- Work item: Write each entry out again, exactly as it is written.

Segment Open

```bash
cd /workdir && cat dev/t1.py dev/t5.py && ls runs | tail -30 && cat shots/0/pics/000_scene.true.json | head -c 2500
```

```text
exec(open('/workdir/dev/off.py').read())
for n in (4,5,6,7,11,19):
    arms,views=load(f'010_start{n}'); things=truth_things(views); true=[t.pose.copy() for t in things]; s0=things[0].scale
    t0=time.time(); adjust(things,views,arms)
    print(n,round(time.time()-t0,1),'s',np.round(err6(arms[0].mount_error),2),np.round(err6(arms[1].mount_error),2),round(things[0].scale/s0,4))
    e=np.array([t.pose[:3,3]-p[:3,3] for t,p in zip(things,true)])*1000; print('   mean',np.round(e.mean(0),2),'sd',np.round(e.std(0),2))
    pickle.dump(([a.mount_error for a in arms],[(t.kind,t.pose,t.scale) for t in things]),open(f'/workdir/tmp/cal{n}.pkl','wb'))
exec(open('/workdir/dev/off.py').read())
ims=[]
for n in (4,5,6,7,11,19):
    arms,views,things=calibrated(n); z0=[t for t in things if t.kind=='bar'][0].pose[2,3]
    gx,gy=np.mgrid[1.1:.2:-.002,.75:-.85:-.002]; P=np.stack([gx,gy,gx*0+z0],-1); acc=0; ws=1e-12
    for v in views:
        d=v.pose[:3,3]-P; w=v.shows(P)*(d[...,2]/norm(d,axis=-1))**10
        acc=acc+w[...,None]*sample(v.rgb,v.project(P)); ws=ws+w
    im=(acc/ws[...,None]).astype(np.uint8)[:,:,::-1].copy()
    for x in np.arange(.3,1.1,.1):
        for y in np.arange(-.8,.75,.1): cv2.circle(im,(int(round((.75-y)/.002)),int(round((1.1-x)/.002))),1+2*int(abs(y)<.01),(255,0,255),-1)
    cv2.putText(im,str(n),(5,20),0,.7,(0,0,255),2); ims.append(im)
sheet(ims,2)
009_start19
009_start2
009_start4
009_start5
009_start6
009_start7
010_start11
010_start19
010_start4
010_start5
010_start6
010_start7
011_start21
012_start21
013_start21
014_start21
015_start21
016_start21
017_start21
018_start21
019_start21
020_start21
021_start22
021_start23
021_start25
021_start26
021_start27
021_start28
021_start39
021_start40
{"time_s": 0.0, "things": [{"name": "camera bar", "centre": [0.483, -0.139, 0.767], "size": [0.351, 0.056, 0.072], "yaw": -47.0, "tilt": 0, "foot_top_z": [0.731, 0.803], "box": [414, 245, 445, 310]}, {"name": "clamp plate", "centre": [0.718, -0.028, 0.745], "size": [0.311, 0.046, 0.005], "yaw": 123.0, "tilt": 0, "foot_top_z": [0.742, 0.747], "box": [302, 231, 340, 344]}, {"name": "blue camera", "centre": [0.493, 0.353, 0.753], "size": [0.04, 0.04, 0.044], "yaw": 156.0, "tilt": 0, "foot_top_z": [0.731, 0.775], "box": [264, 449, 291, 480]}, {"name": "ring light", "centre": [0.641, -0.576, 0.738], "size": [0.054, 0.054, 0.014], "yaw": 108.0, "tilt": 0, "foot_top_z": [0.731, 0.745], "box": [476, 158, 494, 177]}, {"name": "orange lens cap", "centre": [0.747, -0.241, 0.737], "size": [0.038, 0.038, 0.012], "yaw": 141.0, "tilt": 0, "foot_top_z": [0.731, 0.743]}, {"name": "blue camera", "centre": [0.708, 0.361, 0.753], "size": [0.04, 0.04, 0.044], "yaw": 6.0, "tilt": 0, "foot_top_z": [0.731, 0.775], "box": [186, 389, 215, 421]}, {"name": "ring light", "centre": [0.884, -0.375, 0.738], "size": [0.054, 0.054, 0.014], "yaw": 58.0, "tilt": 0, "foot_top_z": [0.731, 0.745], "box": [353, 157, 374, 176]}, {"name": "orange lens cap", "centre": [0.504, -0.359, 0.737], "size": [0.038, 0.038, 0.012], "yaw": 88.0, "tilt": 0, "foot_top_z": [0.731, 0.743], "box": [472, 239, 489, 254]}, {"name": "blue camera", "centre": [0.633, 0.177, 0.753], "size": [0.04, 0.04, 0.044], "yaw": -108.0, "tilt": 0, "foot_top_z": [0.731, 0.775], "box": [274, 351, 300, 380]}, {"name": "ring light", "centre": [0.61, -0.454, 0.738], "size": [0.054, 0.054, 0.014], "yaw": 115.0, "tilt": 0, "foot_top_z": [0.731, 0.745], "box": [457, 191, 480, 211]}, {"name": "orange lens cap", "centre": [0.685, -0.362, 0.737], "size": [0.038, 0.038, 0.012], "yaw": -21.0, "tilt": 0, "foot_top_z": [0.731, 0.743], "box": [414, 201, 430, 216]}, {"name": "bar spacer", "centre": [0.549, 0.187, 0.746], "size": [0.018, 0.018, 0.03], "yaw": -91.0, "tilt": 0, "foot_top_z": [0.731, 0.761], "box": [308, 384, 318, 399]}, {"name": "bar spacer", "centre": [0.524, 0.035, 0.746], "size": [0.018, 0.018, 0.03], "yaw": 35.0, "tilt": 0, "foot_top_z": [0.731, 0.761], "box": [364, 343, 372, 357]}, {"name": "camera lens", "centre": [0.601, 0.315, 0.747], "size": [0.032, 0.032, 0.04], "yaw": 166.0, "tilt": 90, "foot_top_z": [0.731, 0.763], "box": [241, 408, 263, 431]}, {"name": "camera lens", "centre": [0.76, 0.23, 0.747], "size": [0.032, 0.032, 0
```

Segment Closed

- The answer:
```bash
cd /workdir && cat dev/t1.py dev/t5.py && ls runs | tail -30 && cat shots/0/pics/000_scene.true.json | head -c 2500
```

```text
exec(open('/workdir/dev/off.py').read())
for n in (4,5,6,7,11,19):
    arms,views=load(f'010_start{n}'); things=truth_things(views); true=[t.pose.copy() for t in things]; s0=things[0].scale
    t0=time.time(); adjust(things,views,arms)
    print(n,round(time.time()-t0,1),'s',np.round(err6(arms[0].mount_error),2),np.round(err6(arms[1].mount_error),2),round(things[0].scale/s0,4))
    e=np.array([t.pose[:3,3]-p[:3,3] for t,p in zip(things,true)])*1000; print('   mean',np.round(e.mean(0),2),'sd',np.round(e.std(0),2))
    pickle.dump(([a.mount_error for a in arms],[(t.kind,t.pose,t.scale) for t in things]),open(f'/workdir/tmp/cal{n}.pkl','wb'))
exec(open('/workdir/dev/off.py').read())
ims=[]
for n in (4,5,6,7,11,19):
    arms,views,things=calibrated(n); z0=[t for t in things if t.kind=='bar'][0].pose[2,3]
    gx,gy=np.mgrid[1.1:.2:-.002,.75:-.85:-.002]; P=np.stack([gx,gy,gx*0+z0],-1); acc=0; ws=1e-12
    for v in views:
        d=v.pose[:3,3]-P; w=v.shows(P)*(d[...,2]/norm(d,axis=-1))**10
        acc=acc+w[...,None]*sample(v.rgb,v.project(P)); ws=ws+w
    im=(acc/ws[...,None]).astype(np.uint8)[:,:,::-1].copy()
    for x in np.arange(.3,1.1,.1):
        for y in np.arange(-.8,.75,.1): cv2.circle(im,(int(round((.75-y)/.002)),int(round((1.1-x)/.002))),1+2*int(abs(y)<.01),(255,0,255),-1)
    cv2.putText(im,str(n),(5,20),0,.7,(0,0,255),2); ims.append(im)
sheet(ims,2)
009_start19
009_start2
009_start4
009_start5
009_start6
009_start7
010_start11
010_start19
010_start4
010_start5
010_start6
010_start7
011_start21
012_start21
013_start21
014_start21
015_start21
016_start21
017_start21
018_start21
019_start21
020_start21
021_start22
021_start23
021_start25
021_start26
021_start27
021_start28
021_start39
021_start40
{"time_s": 0.0, "things": [{"name": "camera bar", "centre": [0.483, -0.139, 0.767], "size": [0.351, 0.056, 0.072], "yaw": -47.0, "tilt": 0, "foot_top_z": [0.731, 0.803], "box": [414, 245, 445, 310]}, {"name": "clamp plate", "centre": [0.718, -0.028, 0.745], "size": [0.311, 0.046, 0.005], "yaw": 123.0, "tilt": 0, "foot_top_z": [0.742, 0.747], "box": [302, 231, 340, 344]}, {"name": "blue camera", "centre": [0.493, 0.353, 0.753], "size": [0.04, 0.04, 0.044], "yaw": 156.0, "tilt": 0, "foot_top_z": [0.731, 0.775], "box": [264, 449, 291, 480]}, {"name": "ring light", "centre": [0.641, -0.576, 0.738], "size": [0.054, 0.054, 0.014], "yaw": 108.0, "tilt": 0, "foot_top_z": [0.731, 0.745], "box": [476, 158, 494, 177]}, {"name": "orange lens cap", "centre": [0.747, -0.241, 0.737], "size": [0.038, 0.038, 0.012], "yaw": 141.0, "tilt": 0, "foot_top_z": [0.731, 0.743]}, {"name": "blue camera", "centre": [0.708, 0.361, 0.753], "size": [0.04, 0.04, 0.044], "yaw": 6.0, "tilt": 0, "foot_top_z": [0.731, 0.775], "box": [186, 389, 215, 421]}, {"name": "ring light", "centre": [0.884, -0.375, 0.738], "size": [0.054, 0.054, 0.014], "yaw": 58.0, "tilt": 0, "foot_top_z": [0.731, 0.745], "box": [353, 157, 374, 176]}, {"name": "orange lens cap", "centre": [0.504, -0.359, 0.737], "size": [0.038, 0.038, 0.012], "yaw": 88.0, "tilt": 0, "foot_top_z": [0.731, 0.743], "box": [472, 239, 489, 254]}, {"name": "blue camera", "centre": [0.633, 0.177, 0.753], "size": [0.04, 0.04, 0.044], "yaw": -108.0, "tilt": 0, "foot_top_z": [0.731, 0.775], "box": [274, 351, 300, 380]}, {"name": "ring light", "centre": [0.61, -0.454, 0.738], "size": [0.054, 0.054, 0.014], "yaw": 115.0, "tilt": 0, "foot_top_z": [0.731, 0.745], "box": [457, 191, 480, 211]}, {"name": "orange lens cap", "centre": [0.685, -0.362, 0.737], "size": [0.038, 0.038, 0.012], "yaw": -21.0, "tilt": 0, "foot_top_z": [0.731, 0.743], "box": [414, 201, 430, 216]}, {"name": "bar spacer", "centre": [0.549, 0.187, 0.746], "size": [0.018, 0.018, 0.03], "yaw": -91.0, "tilt": 0, "foot_top_z": [0.731, 0.761], "box": [308, 384, 318, 399]}, {"name": "bar spacer", "centre": [0.524, 0.035, 0.746], "size": [0.018, 0.018, 0.03], "yaw": 35.0, "tilt": 0, "foot_top_z": [0.731, 0.761], "box": [364, 343, 372, 357]}, {"name": "camera lens", "centre": [0.601, 0.315, 0.747], "size": [0.032, 0.032, 0.04], "yaw": 166.0, "tilt": 90, "foot_top_z": [0.731, 0.763], "box": [241, 408, 263, 431]}, {"name": "camera lens", "centre": [0.76, 0.23, 0.747], "size": [0.032, 0.032, 0
```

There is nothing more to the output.